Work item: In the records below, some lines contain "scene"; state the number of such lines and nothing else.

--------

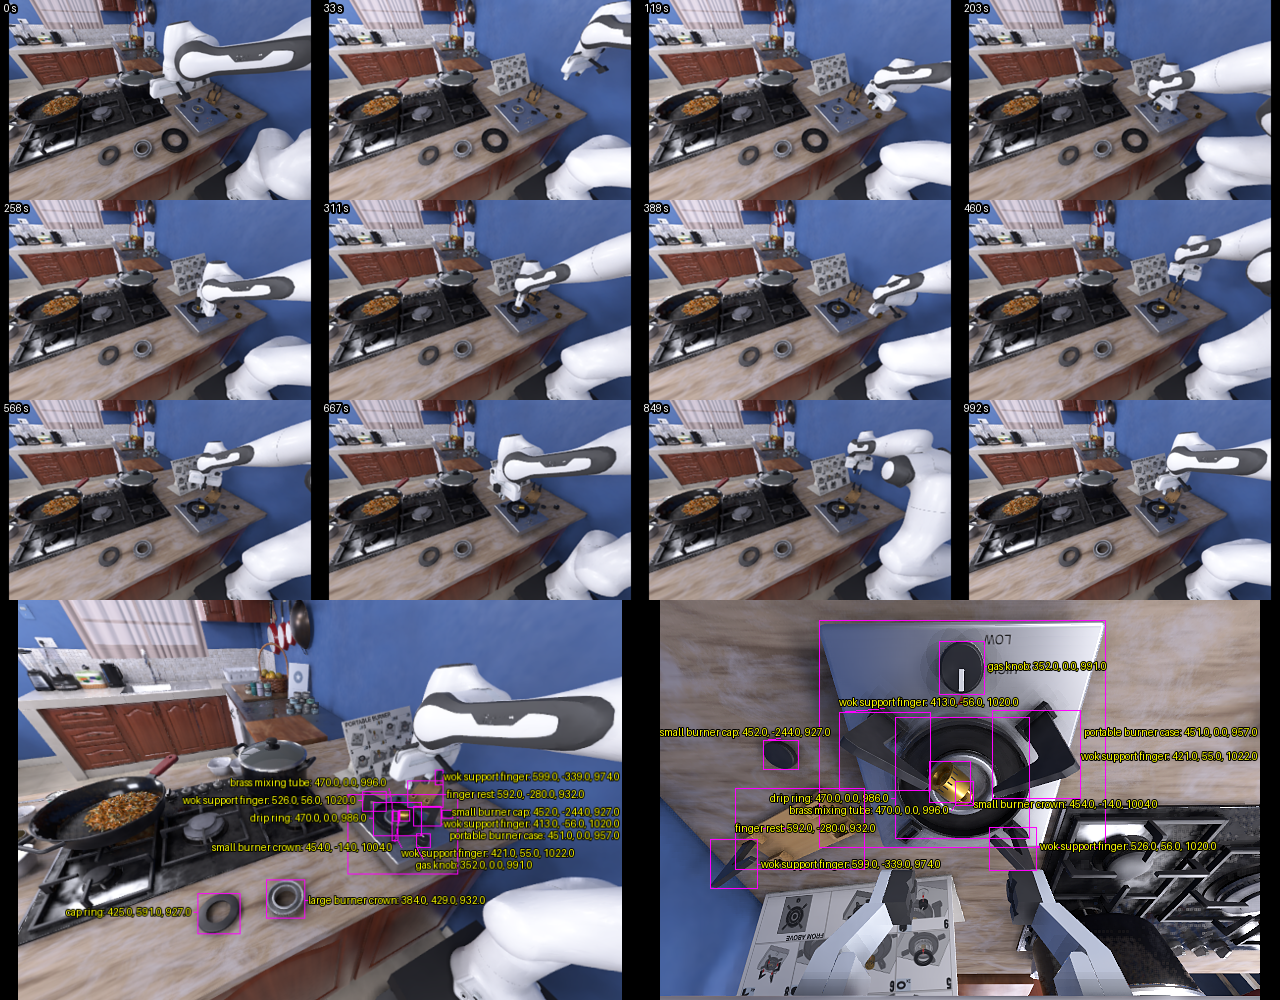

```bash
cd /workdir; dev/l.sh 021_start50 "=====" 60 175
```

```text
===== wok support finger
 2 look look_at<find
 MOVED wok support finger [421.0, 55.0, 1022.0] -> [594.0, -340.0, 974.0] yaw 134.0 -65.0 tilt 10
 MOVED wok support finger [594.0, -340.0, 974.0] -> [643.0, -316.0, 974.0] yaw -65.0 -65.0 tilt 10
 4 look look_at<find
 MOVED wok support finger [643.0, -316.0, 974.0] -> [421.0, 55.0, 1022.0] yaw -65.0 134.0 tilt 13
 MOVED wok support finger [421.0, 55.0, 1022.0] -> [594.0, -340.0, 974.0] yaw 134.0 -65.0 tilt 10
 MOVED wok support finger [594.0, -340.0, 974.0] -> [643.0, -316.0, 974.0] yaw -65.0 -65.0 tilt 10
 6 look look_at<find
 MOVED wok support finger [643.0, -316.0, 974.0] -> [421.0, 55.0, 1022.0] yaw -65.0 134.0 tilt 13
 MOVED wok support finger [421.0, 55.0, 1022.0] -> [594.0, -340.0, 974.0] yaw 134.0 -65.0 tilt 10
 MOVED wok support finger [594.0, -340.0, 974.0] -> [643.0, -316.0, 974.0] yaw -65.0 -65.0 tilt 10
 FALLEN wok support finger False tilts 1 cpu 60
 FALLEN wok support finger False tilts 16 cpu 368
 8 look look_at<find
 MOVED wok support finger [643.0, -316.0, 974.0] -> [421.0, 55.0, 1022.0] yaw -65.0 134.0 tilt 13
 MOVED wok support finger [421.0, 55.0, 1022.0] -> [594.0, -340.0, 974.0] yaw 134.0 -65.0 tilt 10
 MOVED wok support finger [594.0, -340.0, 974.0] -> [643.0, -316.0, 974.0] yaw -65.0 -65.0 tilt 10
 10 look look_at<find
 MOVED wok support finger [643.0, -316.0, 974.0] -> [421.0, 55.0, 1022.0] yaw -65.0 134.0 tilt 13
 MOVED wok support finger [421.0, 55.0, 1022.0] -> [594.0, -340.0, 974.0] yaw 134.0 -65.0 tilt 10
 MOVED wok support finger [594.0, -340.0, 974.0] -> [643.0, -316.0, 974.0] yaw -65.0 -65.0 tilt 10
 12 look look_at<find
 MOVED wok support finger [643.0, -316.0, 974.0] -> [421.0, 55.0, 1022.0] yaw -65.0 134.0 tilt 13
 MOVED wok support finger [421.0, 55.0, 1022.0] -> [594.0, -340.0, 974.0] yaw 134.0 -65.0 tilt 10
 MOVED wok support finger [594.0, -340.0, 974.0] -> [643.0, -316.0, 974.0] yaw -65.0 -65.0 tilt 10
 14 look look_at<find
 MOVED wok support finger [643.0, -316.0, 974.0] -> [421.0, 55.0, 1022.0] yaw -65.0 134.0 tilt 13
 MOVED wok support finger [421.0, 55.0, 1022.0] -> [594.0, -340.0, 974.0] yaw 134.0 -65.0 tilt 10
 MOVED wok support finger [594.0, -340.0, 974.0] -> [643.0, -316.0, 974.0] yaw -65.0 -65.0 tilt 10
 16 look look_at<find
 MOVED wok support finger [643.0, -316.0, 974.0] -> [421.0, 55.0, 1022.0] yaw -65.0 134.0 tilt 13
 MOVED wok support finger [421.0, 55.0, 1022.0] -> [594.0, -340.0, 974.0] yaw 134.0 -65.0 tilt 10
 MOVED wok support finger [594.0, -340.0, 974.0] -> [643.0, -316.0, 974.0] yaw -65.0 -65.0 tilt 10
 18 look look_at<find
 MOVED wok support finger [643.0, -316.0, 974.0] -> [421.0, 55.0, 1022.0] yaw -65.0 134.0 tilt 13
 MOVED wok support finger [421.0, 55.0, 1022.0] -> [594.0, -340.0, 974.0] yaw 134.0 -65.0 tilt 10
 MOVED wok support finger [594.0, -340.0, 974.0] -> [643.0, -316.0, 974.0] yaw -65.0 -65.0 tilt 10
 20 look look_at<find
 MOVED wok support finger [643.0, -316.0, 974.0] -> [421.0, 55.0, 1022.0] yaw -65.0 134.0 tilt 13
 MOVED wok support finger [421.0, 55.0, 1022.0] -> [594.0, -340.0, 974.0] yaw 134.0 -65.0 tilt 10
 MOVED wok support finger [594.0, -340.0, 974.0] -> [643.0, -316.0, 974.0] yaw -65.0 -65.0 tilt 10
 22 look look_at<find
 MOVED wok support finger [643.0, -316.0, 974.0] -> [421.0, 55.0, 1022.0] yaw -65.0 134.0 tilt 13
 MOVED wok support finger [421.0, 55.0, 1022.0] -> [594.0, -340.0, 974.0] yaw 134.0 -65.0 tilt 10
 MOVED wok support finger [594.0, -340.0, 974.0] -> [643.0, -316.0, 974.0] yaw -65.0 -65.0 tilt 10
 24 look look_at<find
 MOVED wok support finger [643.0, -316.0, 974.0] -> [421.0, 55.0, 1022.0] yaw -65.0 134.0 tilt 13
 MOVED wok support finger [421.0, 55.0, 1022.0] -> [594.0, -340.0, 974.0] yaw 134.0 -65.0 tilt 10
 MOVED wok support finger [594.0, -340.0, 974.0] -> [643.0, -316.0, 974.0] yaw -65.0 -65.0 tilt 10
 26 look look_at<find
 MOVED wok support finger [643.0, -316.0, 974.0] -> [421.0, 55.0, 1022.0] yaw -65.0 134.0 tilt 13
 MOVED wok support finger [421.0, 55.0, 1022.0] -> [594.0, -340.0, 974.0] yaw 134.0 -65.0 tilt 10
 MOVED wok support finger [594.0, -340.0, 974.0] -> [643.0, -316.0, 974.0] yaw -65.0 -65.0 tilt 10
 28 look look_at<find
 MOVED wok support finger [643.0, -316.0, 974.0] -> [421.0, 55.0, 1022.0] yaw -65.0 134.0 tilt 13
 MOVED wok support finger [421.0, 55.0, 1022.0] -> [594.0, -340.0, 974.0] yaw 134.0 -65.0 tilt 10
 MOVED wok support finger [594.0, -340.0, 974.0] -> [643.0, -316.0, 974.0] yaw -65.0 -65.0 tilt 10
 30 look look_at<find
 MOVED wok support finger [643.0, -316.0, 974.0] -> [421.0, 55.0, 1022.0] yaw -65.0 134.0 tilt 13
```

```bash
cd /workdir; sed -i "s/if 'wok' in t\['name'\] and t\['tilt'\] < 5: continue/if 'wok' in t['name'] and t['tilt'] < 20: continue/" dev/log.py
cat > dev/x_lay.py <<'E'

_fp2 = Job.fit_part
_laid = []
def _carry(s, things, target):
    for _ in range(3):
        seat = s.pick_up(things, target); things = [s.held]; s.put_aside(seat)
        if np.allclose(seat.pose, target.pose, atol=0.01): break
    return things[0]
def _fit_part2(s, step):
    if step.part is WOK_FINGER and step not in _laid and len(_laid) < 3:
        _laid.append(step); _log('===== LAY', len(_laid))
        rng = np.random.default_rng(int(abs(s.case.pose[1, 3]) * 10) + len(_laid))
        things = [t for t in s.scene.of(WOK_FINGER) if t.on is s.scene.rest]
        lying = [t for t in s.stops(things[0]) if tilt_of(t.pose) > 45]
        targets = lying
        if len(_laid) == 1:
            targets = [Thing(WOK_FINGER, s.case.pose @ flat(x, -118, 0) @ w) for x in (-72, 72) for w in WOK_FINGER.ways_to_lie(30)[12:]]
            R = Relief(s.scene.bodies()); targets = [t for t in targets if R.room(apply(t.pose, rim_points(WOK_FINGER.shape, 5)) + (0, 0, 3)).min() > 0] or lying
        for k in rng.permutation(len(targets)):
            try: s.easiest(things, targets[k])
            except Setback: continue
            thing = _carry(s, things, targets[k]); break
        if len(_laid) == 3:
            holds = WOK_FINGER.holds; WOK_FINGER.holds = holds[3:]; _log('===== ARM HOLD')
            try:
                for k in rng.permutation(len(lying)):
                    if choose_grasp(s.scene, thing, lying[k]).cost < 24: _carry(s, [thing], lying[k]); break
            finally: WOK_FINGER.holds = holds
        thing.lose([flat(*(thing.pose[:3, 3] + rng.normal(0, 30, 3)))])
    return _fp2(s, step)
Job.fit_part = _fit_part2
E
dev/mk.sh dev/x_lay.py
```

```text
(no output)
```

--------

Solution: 3